El problema real se da cuando lo complementario pasa a
priorizar en la clínica y cuando un cuerpo sano es sometido a una atención
instrumental para desvelar la posible semiología oculta, la que el propio
cuerpo no revela ni siquiera mínimamente. El cuerpo pasa a ser concebido como
máquina que precisa revisiones periódicas aunque funcione bien, prestando
atención a los dos grandes peligros que muchos quieren neutralizar: los
factores de riesgo vascular y un cáncer incipiente. El número de cribados
preventivos aumenta cada año, haciéndolo también su sensibilidad, mostrando
visible lo invisible y, al hacerlo, olvida lo viejo. Sucede que la historia
natural del cáncer es vieja e incompleta, viniendo de la mano de la anatomía
patológica clásica y de la casuística. Sin una historia natural moderna (hablar
de “medicina personalizada” con criterios genéticos es un tanto pueril), se
trata de conjurar la vieja mediante el cribado de alta sensibilidad. Pero
ocurre precisamente que el mayor poder de resolución factible con los actuales
sistemas de imagen puede crear una historia falsa: la del cáncer curado que
nunca habría que curar porque no se manifestaría como tal cáncer. Cabe también
la falacia de creer que gracias a un diagnóstico temprano se ha obtenido un
mayor tiempo de supervivencia cuando lo que se consigue muchas veces es simplemente
aumentar el tiempo de conocimiento (no de supervivencia) de la enfermedad por
haberla “cogido antes”. Por supuesto, hay efectos beneficiosos, vidas salvadas
gracias a esas intervenciones, pero ellos no debieran hacer olvidar que el “más
vale prevenir” puede ser la peor prevención en muchos casos.

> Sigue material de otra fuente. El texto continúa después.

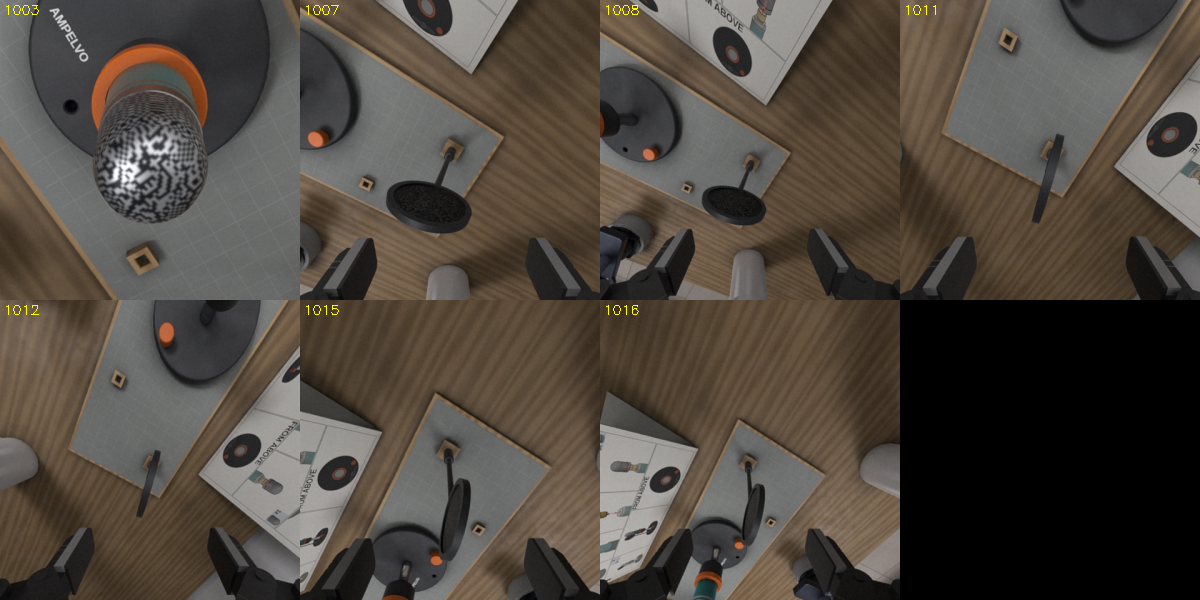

Y es que cuando la mirada al cuerpo precisa de un
instrumento de visión (imagen médica, análisis, registros eléctricos…) puede
ocurrir que el mero miedo, cuando no el interés comercial del que mira (médicos
y, más generalmente, industria diagnóstica) induzca a que nos obsesionemos por
recordar que tenemos cuerpo, aunque éste esté callado y nos empeñemos en pensar
por él. Por eso parece una buena noticia la iniciativa de prudencia tomada al
inicio de esta década, conocida como “Choosing wisely” (
http://www.nejm.org/doi/full/10.1056/NEJMp1314965), y que viene
a ser una forma moderna de contemplar el “primum non nocere”, optando por
actuar en consonancia con la evidencia existente, evitar réplicas de pruebas minimizando
su riesgo y hacer sólo lo que realmente sea necesario. Dicho así, parece fácil,
pero no lo es en absoluto: supone un saber clínico sostenido por el estudio
constante. Implica también evitar incurrir en la protocolización excesiva, algo
que ya ocurrió con la corriente de la “Evidence Based Medicine”. Teniendo en
cuenta el papel que las sociedades científicas están tomando en esa “elección
prudente” y sus potenciales conflictos de interés, es muy pronto para saber
hasta qué punto logrará los objetivos propuestos. No es malo recordar que la relación
clínica, aunque implique a muchos, acaba siendo siempre de dos y que la vida se
vive… viviéndola, algo difícil, casi imposible, a veces.